Crime-related conditions must relate directly "` to the circumstances of the crime,'" and we review them under an abuse of discretion standard. Zimmer, 146 Wn. App. at 413 (alternation in original) (quoting State v. Autrey, 136 Wn. App. 460, 466, 150 P.3d 580 (2006)). A trial court abuses its discretion when it bases its decision on unreasonable or untenable grounds. State v. Partee, 141 Wn. App. 335, 361, 170 P.3d 60 (2007). In reviewing community custody prohibitions, we look to whether the defendant possessed the prohibited item on arrest, whether the defendant used it to facilitate the crime, and whether the trial court made any relevant findings. Zimmer, 146 Wn. App. at 413.
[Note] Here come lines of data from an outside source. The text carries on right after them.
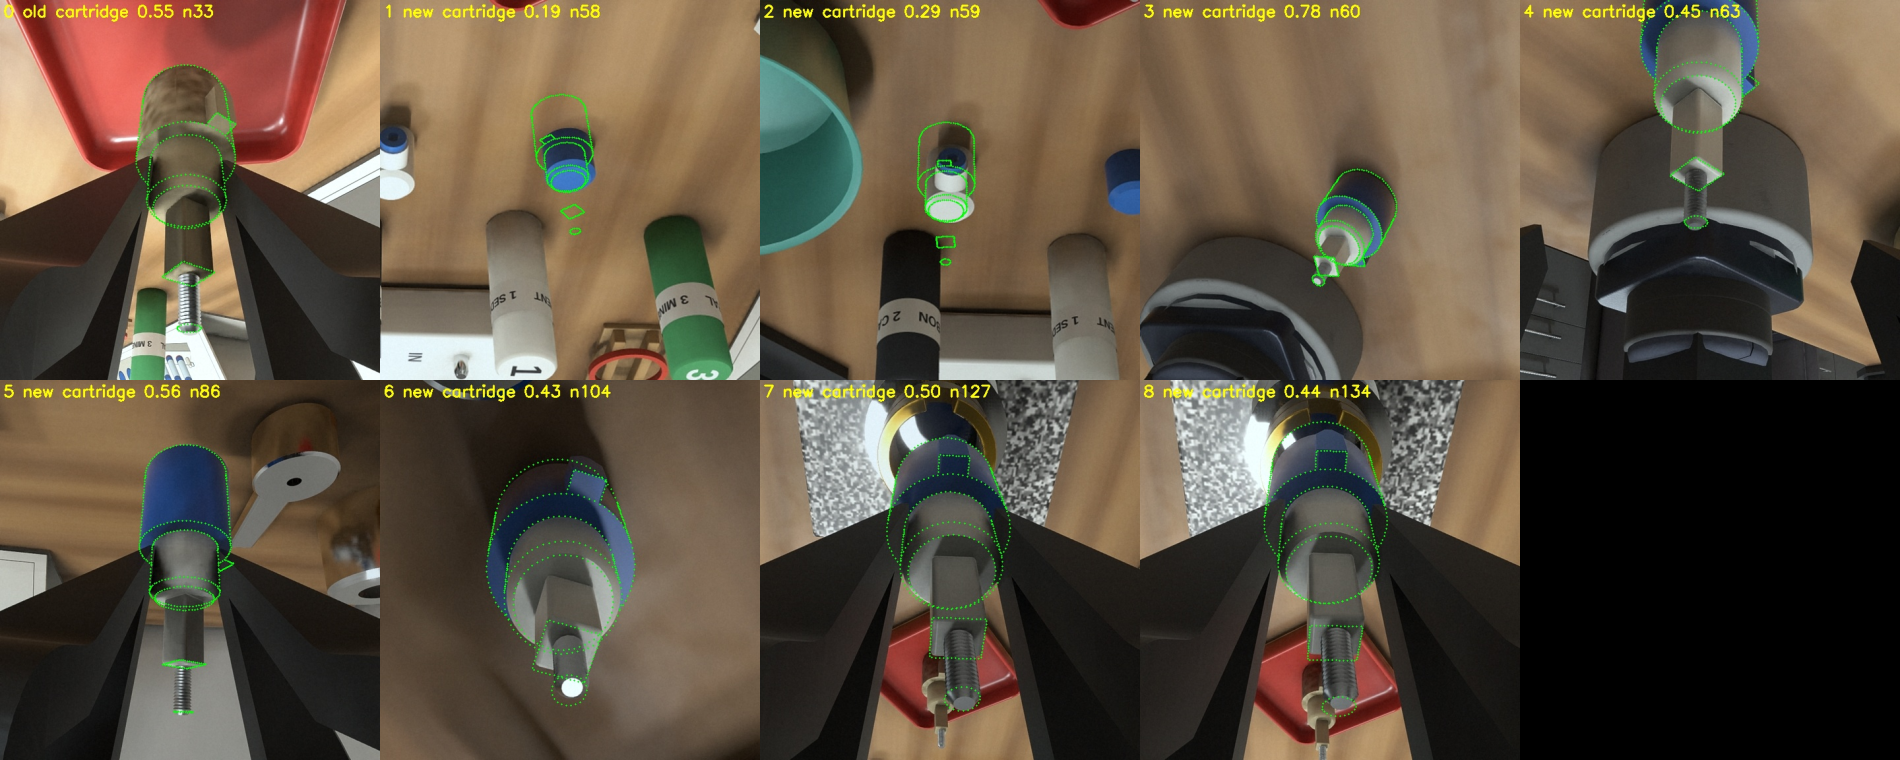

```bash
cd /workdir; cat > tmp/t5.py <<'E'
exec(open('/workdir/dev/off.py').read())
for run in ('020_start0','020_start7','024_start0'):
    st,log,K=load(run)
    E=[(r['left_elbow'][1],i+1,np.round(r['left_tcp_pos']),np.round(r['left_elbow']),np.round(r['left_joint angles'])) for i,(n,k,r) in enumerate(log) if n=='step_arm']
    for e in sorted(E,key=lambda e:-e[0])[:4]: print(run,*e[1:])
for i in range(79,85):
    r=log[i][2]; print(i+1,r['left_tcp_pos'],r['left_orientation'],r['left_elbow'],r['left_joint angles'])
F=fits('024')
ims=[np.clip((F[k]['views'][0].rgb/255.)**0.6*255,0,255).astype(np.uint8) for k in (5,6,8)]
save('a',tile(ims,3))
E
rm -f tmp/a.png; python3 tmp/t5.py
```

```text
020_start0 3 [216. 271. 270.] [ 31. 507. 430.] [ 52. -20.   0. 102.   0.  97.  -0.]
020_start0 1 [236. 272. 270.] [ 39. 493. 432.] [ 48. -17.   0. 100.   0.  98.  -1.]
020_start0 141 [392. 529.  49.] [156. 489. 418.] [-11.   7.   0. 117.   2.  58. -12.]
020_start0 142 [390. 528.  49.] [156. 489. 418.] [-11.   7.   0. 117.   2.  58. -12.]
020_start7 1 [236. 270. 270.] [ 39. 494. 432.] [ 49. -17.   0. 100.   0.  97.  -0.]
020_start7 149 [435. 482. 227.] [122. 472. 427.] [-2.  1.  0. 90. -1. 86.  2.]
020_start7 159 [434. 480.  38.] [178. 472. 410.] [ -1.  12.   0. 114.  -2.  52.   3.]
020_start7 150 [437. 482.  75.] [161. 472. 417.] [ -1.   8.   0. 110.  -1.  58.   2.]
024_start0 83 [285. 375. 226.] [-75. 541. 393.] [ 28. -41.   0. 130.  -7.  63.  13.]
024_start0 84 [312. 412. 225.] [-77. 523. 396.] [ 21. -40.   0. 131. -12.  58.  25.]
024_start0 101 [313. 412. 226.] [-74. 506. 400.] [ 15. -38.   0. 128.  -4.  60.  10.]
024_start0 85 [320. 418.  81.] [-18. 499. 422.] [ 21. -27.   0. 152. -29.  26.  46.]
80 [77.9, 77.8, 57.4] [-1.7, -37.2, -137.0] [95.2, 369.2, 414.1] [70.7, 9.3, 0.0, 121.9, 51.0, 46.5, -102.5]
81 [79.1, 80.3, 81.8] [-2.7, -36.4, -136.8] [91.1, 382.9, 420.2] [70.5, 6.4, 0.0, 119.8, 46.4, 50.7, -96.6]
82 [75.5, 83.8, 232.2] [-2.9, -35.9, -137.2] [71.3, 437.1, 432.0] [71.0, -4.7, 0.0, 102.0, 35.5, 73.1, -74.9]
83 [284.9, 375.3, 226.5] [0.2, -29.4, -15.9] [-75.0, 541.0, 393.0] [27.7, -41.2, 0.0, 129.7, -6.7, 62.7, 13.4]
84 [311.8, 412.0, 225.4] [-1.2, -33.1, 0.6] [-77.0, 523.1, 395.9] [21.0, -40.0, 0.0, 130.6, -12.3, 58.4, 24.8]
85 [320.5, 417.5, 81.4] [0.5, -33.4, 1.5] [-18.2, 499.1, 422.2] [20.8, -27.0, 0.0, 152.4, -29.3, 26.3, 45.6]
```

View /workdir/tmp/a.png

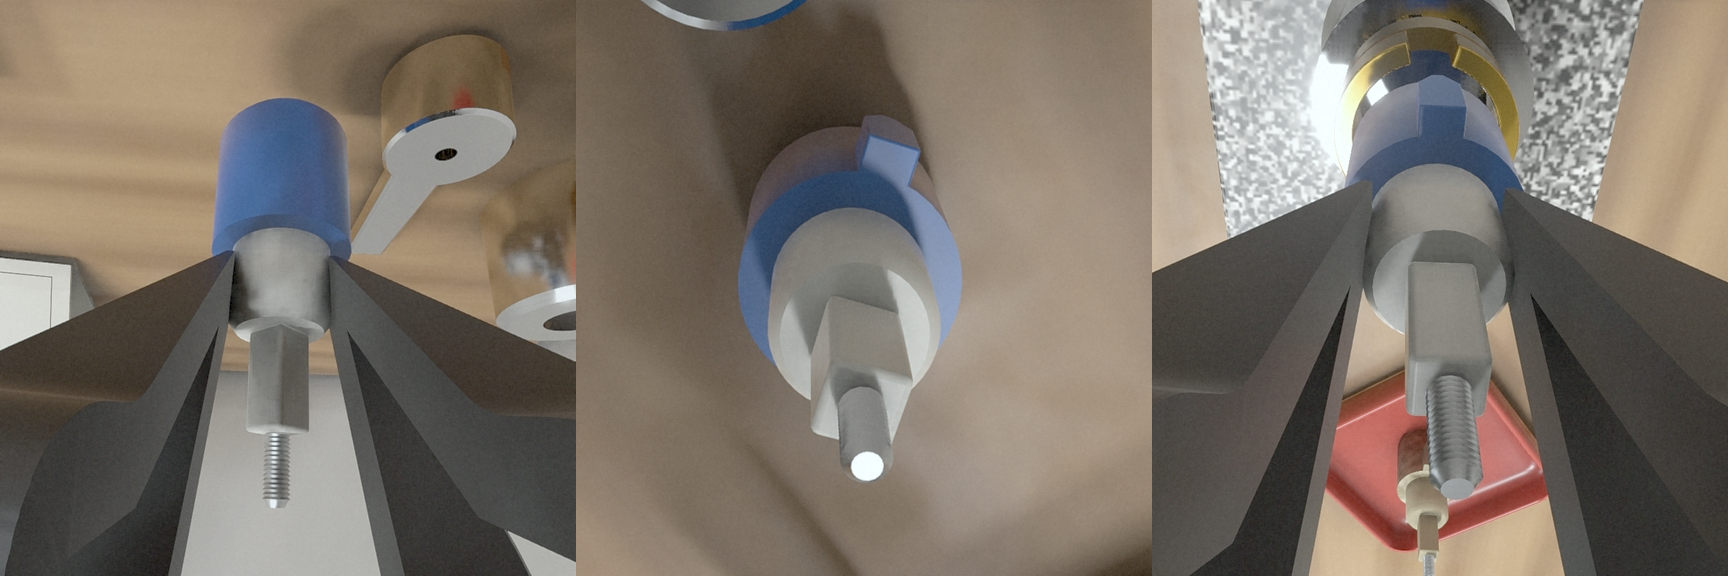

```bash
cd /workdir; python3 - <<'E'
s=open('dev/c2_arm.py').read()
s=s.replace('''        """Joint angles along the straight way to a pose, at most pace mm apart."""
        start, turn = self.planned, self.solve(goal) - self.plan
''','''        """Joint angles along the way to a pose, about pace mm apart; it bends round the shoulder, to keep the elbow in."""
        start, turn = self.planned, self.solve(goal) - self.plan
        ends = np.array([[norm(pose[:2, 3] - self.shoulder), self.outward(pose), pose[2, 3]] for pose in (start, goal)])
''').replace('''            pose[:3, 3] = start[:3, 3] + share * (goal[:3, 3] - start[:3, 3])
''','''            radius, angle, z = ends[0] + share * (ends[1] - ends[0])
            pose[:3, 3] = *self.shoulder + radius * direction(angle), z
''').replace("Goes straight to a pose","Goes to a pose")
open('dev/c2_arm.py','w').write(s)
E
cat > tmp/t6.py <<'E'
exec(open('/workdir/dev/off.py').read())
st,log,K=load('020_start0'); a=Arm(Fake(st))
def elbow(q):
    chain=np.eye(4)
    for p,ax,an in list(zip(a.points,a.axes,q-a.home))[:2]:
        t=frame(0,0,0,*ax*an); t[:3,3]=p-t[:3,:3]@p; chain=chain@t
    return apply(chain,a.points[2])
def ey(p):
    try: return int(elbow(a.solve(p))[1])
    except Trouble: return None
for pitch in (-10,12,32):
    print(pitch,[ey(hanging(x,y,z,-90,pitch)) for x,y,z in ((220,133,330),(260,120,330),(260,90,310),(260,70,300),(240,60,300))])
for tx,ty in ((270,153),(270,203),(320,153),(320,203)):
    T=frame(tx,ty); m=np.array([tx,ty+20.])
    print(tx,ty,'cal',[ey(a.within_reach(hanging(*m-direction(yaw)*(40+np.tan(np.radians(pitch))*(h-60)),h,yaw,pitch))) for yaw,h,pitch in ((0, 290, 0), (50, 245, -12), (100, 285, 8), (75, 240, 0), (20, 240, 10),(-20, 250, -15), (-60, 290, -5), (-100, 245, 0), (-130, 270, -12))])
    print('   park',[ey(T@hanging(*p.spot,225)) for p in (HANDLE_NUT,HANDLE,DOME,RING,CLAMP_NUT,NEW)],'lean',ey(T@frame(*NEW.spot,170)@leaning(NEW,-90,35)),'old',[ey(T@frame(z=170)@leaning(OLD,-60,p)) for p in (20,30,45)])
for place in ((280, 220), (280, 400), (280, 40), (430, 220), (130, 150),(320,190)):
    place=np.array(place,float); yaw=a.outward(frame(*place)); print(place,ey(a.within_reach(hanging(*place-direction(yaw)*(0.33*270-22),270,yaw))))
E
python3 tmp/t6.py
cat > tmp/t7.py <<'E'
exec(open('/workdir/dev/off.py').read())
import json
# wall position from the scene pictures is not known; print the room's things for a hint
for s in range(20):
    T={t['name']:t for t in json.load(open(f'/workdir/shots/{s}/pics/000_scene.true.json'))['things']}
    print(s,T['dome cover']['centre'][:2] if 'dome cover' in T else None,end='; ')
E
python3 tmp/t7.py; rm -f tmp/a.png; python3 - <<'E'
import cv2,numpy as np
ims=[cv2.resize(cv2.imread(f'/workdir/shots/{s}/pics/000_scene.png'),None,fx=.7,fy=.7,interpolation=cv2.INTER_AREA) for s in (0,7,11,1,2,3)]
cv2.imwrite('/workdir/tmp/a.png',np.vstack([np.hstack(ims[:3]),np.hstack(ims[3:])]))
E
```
The trial court properly prohibited Rhoden from possessing a computer and computer components. He had access to and used a computer to play card games online at the time he fondled JMB. He met the victims' mother while playing card games online and learned about her daughters through their online conversations. He could use a computer in a similar manner to reoffend in the future.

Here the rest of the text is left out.